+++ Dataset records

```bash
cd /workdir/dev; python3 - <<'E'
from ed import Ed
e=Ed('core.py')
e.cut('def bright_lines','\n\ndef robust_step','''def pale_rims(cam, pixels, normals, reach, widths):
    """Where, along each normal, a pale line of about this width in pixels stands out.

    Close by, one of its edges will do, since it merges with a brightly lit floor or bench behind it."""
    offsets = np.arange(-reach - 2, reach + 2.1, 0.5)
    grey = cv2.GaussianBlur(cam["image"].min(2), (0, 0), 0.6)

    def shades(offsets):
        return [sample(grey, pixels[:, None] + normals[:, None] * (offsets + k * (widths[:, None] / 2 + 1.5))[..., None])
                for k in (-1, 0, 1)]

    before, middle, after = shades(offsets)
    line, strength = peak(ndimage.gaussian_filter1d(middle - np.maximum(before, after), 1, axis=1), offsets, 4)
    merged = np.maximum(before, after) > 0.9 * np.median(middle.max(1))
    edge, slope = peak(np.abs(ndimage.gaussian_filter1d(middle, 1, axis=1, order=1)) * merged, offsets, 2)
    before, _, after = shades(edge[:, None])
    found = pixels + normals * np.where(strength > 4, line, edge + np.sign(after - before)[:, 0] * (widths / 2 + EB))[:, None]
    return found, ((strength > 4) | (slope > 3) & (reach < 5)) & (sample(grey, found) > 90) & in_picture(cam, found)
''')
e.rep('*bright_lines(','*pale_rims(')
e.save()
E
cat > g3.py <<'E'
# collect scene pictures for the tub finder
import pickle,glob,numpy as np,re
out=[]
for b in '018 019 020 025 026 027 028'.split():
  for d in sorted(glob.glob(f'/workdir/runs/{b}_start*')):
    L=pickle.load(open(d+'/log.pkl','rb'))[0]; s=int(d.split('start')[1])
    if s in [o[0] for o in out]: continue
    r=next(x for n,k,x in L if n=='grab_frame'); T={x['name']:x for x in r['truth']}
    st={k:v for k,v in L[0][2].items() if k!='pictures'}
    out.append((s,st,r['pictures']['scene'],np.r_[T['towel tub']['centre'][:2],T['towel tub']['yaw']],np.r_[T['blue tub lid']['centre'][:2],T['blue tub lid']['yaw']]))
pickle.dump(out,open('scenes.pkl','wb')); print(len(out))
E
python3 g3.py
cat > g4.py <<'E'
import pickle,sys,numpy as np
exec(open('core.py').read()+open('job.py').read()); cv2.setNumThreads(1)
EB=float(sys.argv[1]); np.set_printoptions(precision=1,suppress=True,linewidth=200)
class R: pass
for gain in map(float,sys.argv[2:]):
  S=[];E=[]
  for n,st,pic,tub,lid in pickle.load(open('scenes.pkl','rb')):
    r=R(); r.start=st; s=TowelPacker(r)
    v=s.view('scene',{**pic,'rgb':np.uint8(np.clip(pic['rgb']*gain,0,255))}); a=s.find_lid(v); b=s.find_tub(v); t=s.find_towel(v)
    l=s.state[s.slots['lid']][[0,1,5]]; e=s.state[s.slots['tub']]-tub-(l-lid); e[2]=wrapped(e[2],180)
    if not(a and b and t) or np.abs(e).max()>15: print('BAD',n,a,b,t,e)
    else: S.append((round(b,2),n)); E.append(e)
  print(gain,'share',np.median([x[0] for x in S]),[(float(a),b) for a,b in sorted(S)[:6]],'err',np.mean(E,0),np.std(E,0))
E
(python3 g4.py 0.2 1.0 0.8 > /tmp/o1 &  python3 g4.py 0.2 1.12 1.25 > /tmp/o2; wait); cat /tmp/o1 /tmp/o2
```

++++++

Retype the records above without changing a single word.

```bash
cd /workdir/dev; python3 - <<'E'
from ed import Ed
e=Ed('core.py')
e.cut('def bright_lines','\n\ndef robust_step','''def pale_rims(cam, pixels, normals, reach, widths):
    """Where, along each normal, a pale line of about this width in pixels stands out.

    Close by, one of its edges will do, since it merges with a brightly lit floor or bench behind it."""
    offsets = np.arange(-reach - 2, reach + 2.1, 0.5)
    grey = cv2.GaussianBlur(cam["image"].min(2), (0, 0), 0.6)

    def shades(offsets):
        return [sample(grey, pixels[:, None] + normals[:, None] * (offsets + k * (widths[:, None] / 2 + 1.5))[..., None])
                for k in (-1, 0, 1)]

    before, middle, after = shades(offsets)
    line, strength = peak(ndimage.gaussian_filter1d(middle - np.maximum(before, after), 1, axis=1), offsets, 4)
    merged = np.maximum(before, after) > 0.9 * np.median(middle.max(1))
    edge, slope = peak(np.abs(ndimage.gaussian_filter1d(middle, 1, axis=1, order=1)) * merged, offsets, 2)
    before, _, after = shades(edge[:, None])
    found = pixels + normals * np.where(strength > 4, line, edge + np.sign(after - before)[:, 0] * (widths / 2 + EB))[:, None]
    return found, ((strength > 4) | (slope > 3) & (reach < 5)) & (sample(grey, found) > 90) & in_picture(cam, found)
''')
e.rep('*bright_lines(','*pale_rims(')
e.save()
E
cat > g3.py <<'E'
# collect scene pictures for the tub finder
import pickle,glob,numpy as np,re
out=[]
for b in '018 019 020 025 026 027 028'.split():
  for d in sorted(glob.glob(f'/workdir/runs/{b}_start*')):
    L=pickle.load(open(d+'/log.pkl','rb'))[0]; s=int(d.split('start')[1])
    if s in [o[0] for o in out]: continue
    r=next(x for n,k,x in L if n=='grab_frame'); T={x['name']:x for x in r['truth']}
    st={k:v for k,v in L[0][2].items() if k!='pictures'}
    out.append((s,st,r['pictures']['scene'],np.r_[T['towel tub']['centre'][:2],T['towel tub']['yaw']],np.r_[T['blue tub lid']['centre'][:2],T['blue tub lid']['yaw']]))
pickle.dump(out,open('scenes.pkl','wb')); print(len(out))
E
python3 g3.py
cat > g4.py <<'E'
import pickle,sys,numpy as np
exec(open('core.py').read()+open('job.py').read()); cv2.setNumThreads(1)
EB=float(sys.argv[1]); np.set_printoptions(precision=1,suppress=True,linewidth=200)
class R: pass
for gain in map(float,sys.argv[2:]):
  S=[];E=[]
  for n,st,pic,tub,lid in pickle.load(open('scenes.pkl','rb')):
    r=R(); r.start=st; s=TowelPacker(r)
    v=s.view('scene',{**pic,'rgb':np.uint8(np.clip(pic['rgb']*gain,0,255))}); a=s.find_lid(v); b=s.find_tub(v); t=s.find_towel(v)
    l=s.state[s.slots['lid']][[0,1,5]]; e=s.state[s.slots['tub']]-tub-(l-lid); e[2]=wrapped(e[2],180)
    if not(a and b and t) or np.abs(e).max()>15: print('BAD',n,a,b,t,e)
    else: S.append((round(b,2),n)); E.append(e)
  print(gain,'share',np.median([x[0] for x in S]),[(float(a),b) for a,b in sorted(S)[:6]],'err',np.mean(E,0),np.std(E,0))
E
(python3 g4.py 0.2 1.0 0.8 > /tmp/o1 &  python3 g4.py 0.2 1.12 1.25 > /tmp/o2; wait); cat /tmp/o1 /tmp/o2
```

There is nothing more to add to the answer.